Referred to as the “fight or flight” response, these changes involve release of the hormones adrenalin and cortisol. Adrenalin increases heart rate and breathing rate, and causes release of glucose from the liver and in the muscles. Cortisol suppresses the immune system, increases glucose levels in the blood, and suppresses inflammatory responses. This is appropriate for an immediate threat but, maintained over a long time, has the following effects. Insulin’s action is inhibited, risking diabetes; fat is deposited round the waist, rather than the hips; there are low levels of “good” cholesterol; blood pressure is high: these changes are associated with developing CHD. Marmot comments that, in people with CHD, acute stress, such as an earthquake or losing a football match, could easily trigger a fatal heart attack or stroke. To show the link, he refers to studies on rhesus monkeys, social primates that form hierarchical groups.

The monkeys were fed a diet high in saturated fats and cholesterol, known to cause atherosclerosis, narrowing or “furring up” of the coronary arteries that supply the heart muscle with blood, However, not all the monkeys developed atherosclerosis: those of lower rank were significantly more likely to get it. And this was only due to their rank as was shown by changing their groups: when top ranking monkeys were put in a group by themselves, a new hierarchy developed and those now lower down started developing atherosclerosis. Studies on baboons found that low ranking ones had higher cortisol levels and lower “good” cholesterol levels in their blood. Measurements were taken after shooting the baboons with tranquiliser darts. Marmot remarks that they decided not to “dart” civil servants but were able to show that, the lower the grade of job, the lower was the level of “good” cholesterol, the higher the blood glucose, and the more fat round the waist, changes linked to high levels of cortisol and predisposing people to CHD and diabetes.

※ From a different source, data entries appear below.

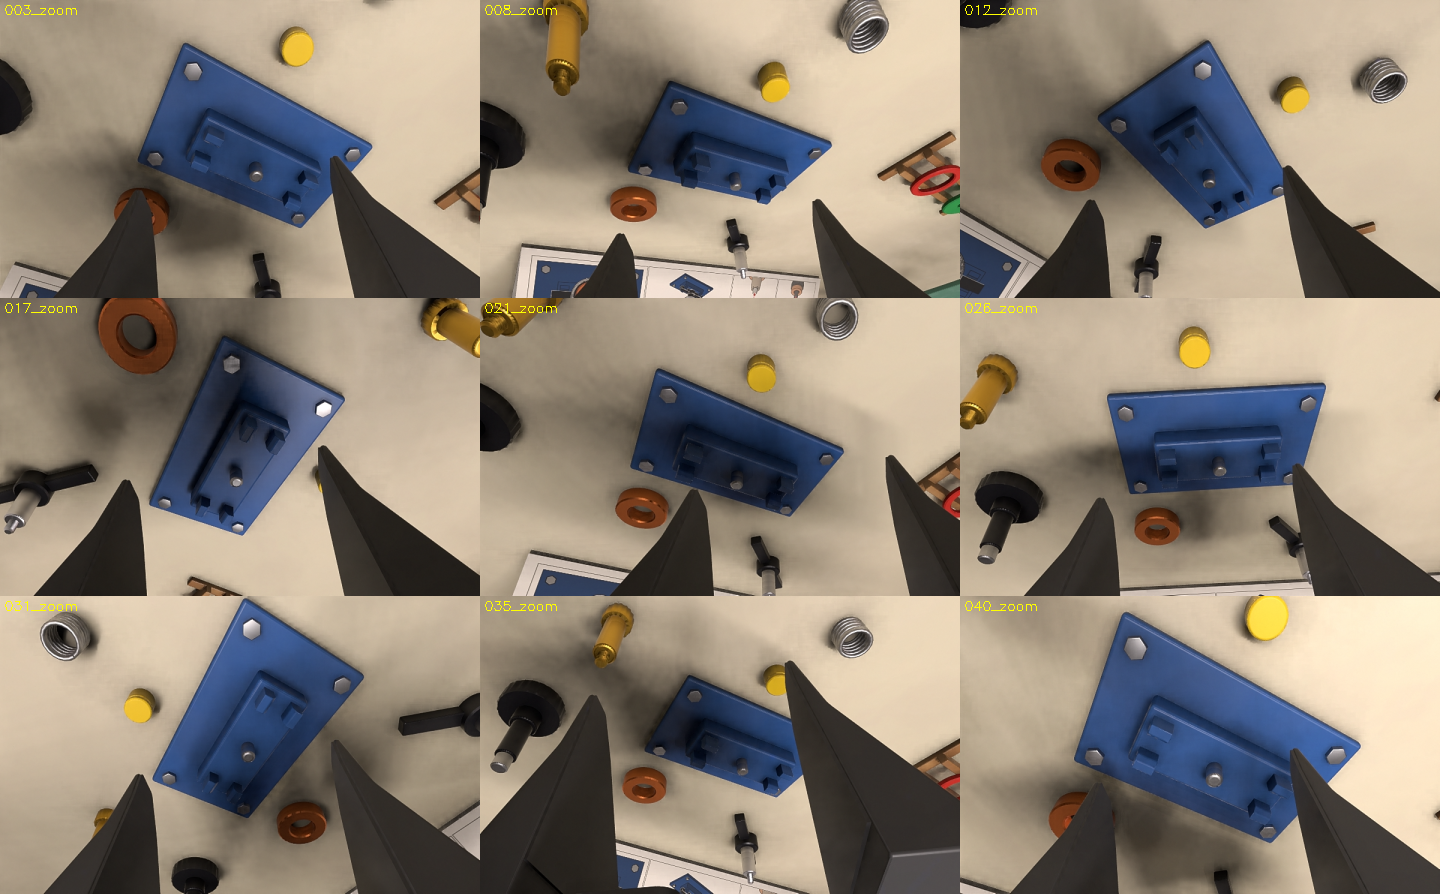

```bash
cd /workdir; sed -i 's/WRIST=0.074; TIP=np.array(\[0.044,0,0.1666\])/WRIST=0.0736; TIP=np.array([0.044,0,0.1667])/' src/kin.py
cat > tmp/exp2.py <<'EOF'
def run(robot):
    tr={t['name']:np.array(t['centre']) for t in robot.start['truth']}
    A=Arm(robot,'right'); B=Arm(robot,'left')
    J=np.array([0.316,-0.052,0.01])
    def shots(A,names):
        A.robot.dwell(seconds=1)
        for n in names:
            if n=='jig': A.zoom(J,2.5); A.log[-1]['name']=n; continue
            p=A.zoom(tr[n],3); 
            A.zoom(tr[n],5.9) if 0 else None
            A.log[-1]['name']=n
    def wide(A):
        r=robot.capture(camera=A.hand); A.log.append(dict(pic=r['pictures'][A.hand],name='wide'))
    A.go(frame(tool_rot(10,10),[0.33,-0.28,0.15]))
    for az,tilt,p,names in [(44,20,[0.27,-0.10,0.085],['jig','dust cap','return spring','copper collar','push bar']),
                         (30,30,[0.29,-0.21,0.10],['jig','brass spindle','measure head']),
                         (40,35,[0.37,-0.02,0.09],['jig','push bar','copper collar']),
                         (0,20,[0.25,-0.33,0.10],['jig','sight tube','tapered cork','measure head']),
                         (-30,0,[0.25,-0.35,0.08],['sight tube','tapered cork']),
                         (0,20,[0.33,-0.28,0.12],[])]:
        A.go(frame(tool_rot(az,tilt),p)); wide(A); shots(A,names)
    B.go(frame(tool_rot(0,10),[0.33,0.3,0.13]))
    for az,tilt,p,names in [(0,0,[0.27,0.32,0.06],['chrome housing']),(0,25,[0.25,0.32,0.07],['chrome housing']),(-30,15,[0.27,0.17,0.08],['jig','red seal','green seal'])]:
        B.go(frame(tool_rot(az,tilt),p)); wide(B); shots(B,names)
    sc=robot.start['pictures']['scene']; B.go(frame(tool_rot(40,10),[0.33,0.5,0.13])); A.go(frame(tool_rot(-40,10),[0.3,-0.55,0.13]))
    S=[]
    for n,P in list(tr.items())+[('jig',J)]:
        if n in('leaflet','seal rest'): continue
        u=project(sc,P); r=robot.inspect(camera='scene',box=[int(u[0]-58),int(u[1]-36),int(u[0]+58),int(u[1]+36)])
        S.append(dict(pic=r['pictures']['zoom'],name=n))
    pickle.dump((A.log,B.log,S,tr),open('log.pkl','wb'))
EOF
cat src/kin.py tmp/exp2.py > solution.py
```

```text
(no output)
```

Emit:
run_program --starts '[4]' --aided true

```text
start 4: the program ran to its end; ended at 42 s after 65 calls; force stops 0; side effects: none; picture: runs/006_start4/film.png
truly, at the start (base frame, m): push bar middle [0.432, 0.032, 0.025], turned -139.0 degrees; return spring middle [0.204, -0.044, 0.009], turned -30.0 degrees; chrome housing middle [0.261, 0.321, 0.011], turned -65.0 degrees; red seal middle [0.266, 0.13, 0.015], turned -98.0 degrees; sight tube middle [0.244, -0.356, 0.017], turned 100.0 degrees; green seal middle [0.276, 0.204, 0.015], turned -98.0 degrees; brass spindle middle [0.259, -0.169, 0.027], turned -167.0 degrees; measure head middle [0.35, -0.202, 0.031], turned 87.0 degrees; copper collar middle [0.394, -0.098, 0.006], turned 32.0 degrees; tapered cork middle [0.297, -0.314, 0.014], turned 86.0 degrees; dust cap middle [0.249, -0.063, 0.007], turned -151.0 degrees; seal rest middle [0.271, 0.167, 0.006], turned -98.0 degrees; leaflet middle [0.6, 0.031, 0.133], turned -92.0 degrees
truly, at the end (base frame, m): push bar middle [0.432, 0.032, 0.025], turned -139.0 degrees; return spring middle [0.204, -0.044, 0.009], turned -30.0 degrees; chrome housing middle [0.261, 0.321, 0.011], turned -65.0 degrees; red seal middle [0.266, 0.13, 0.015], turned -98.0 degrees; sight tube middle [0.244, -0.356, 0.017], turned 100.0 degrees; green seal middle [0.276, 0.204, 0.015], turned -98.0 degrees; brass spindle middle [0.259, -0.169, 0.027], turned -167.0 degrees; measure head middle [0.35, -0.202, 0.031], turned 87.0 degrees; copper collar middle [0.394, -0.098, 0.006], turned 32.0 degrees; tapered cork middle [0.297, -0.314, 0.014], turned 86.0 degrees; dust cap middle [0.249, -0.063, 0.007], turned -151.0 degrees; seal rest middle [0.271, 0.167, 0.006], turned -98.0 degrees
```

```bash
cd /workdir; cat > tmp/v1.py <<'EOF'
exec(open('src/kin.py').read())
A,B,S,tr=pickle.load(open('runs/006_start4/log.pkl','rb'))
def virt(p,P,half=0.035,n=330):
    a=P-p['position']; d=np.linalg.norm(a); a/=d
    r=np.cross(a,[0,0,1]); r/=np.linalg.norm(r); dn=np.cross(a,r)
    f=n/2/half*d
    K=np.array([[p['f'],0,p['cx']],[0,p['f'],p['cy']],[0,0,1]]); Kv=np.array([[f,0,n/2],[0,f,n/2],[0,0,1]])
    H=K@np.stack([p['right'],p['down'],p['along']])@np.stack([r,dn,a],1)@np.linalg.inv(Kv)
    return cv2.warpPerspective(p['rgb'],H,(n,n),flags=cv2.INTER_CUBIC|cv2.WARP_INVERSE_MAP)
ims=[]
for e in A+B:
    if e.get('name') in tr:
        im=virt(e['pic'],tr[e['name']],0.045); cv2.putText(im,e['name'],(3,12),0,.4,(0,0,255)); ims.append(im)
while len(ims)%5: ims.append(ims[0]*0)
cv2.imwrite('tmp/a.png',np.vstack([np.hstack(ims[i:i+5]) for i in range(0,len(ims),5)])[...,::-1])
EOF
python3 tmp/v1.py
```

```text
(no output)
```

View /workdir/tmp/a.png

Clearly, status affects health and the steeper the differences in status the more health is affected. Broadly, this is the same thing as inequality and, in The Spirit Level, it is pointed out that in both UK and USA inequality, as measured by the difference in incomes between richest and poorest, increased greatly in the 1980s. It is no exaggeration to say that the attacks on workers’ rights spearheaded by Thatcher and Reagan which have persisted until now are responsible for a great deal of disease and death.

Now Cameron’s government is cutting benefits and demonising claimants. Does the lesson of this need to be spelt out? Thus it would seem!

1Michael Marmot. Status Syndrome: How Your Social Standing Directly Affects Your Health. Bloomsbury, 2005.

2Richard Wilkinson and Kate Pickett. The Spirit Level: Why More Equal Societies Almost Always Do Better. Allen Lane, 2009.